To avoid this yaw drift, a solution based on an IPC strategy is presented. This control strategy is capable of generating asymmetric moments in the rotor that counteract the destabilising ones and keep the turbine aligned. This IPC strategy, based on yaw misalignment measurements and known as yaw-by-IPC, had already been tested in other turbine configurations in the past but not for the challenging case of upwind SPM-FOWTs.

Simulations for the SPM DeepCwind OC4 platform supporting the 5 MW NREL wind turbine have shown that the yaw-by-IPC loop is an adequate strategy to avoid the yaw drift in upwind SPM-FOWTs. At the same time, it does not affect the generator speed and power regulation, and it maintains other platform DoFs within acceptable levels.
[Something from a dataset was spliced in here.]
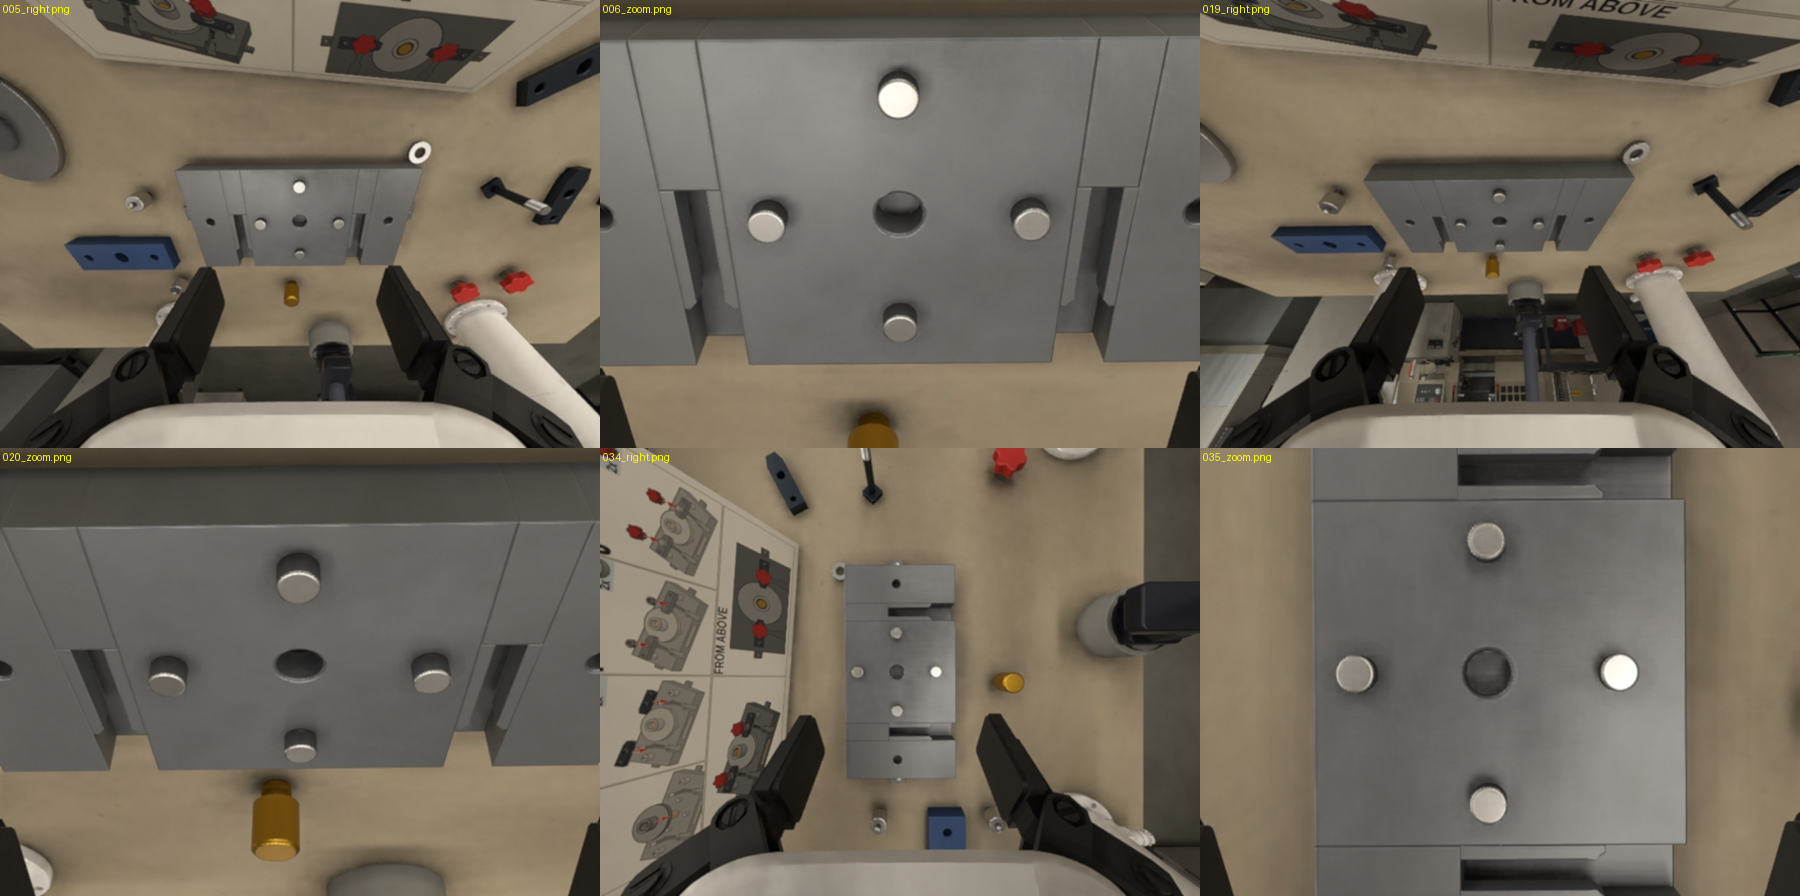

In future work, a non-linear control strategy (like gain scheduling) will be designed and parameterised in order to run simulations in the whole wind speed range. Besides, more complex and realistic environmental conditions will be analysed and tested, including the simultaneous effect of waves, ocean currents and misaligned wind. This will allow the feasibility assessment under multiple misalignment sources. At control level, the effect on structural loads and mooring-line tensions will be assessed in detail. Furthermore, a comparison between an SPM-FOWT (with IPC) and an FOWT with a conventional mooring-line configuration (without IPC) will be carried out in order to justify the usage of this type of configuration.